The paradigm shift will be perceived mainly by automated users like trading bots, DeFi applications, etc. Microtransactions will not be possible (or by batch if the system allows them). The feeless chain is also a "slow chain" where the timescale between transactions is mirrored to real-life actions and does not suit robots well. As the DeFi ecosystem relies heavily on monetary incentives, the feeless chain will be of no interest for all applications relying on investment and return.
Conclusion
In this post, we have seen first the utility of the transaction fees to secure the blockchain and incentivize users to contribute to the network. I have presented several use cases of chains where fees are not required to incentivize users to contribute to the network.

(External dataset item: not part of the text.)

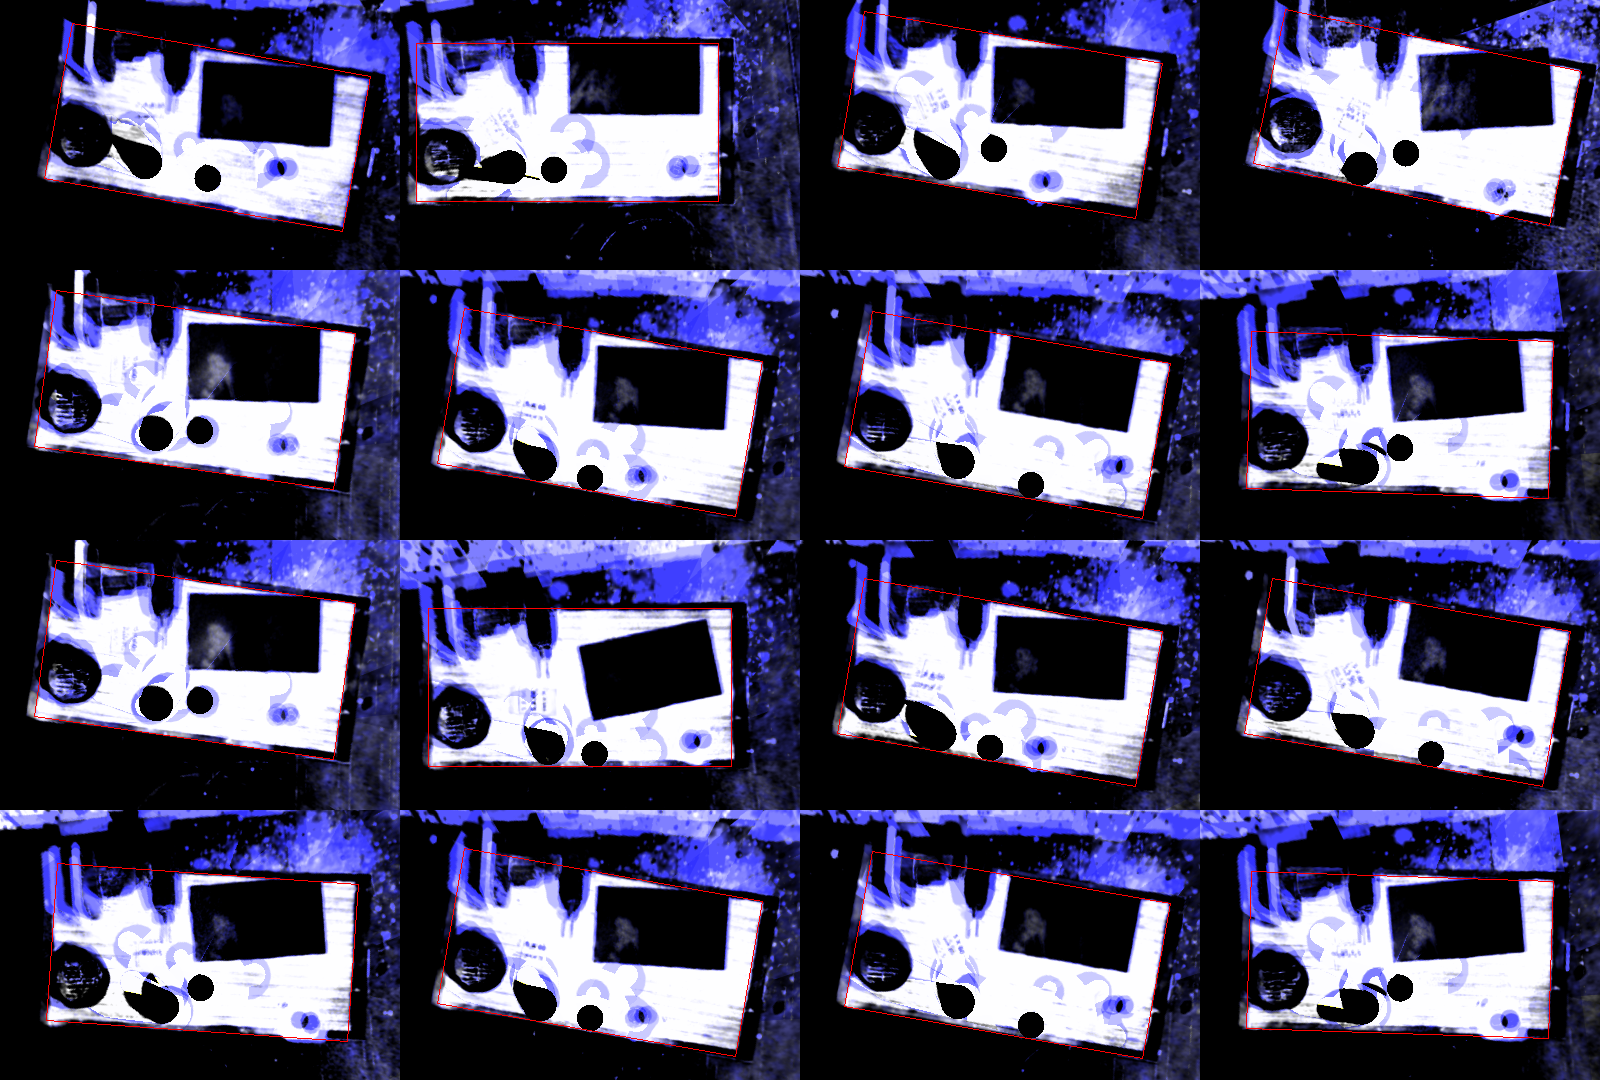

Then, I presented a solution I designed and implemented for the Duniter blockchain. There is no fee for normal network usage and fees if the network is congested or under attack. This solution offers the same security guarantee as a regular chain while being able to process a high volume of transactions freely.
In the last part, I presented a standalone implementation for a totally feeless chain where each user gets a transaction rate restriction. This solution offers the advantage of having a very predictable behavior for the user, the main disadvantage being that the number of transactions is limited.
To conclude, each solution has its respective case of application and limitations that need to be considered. In each case, the implementation using the template or the dedicated pallet is straightforward.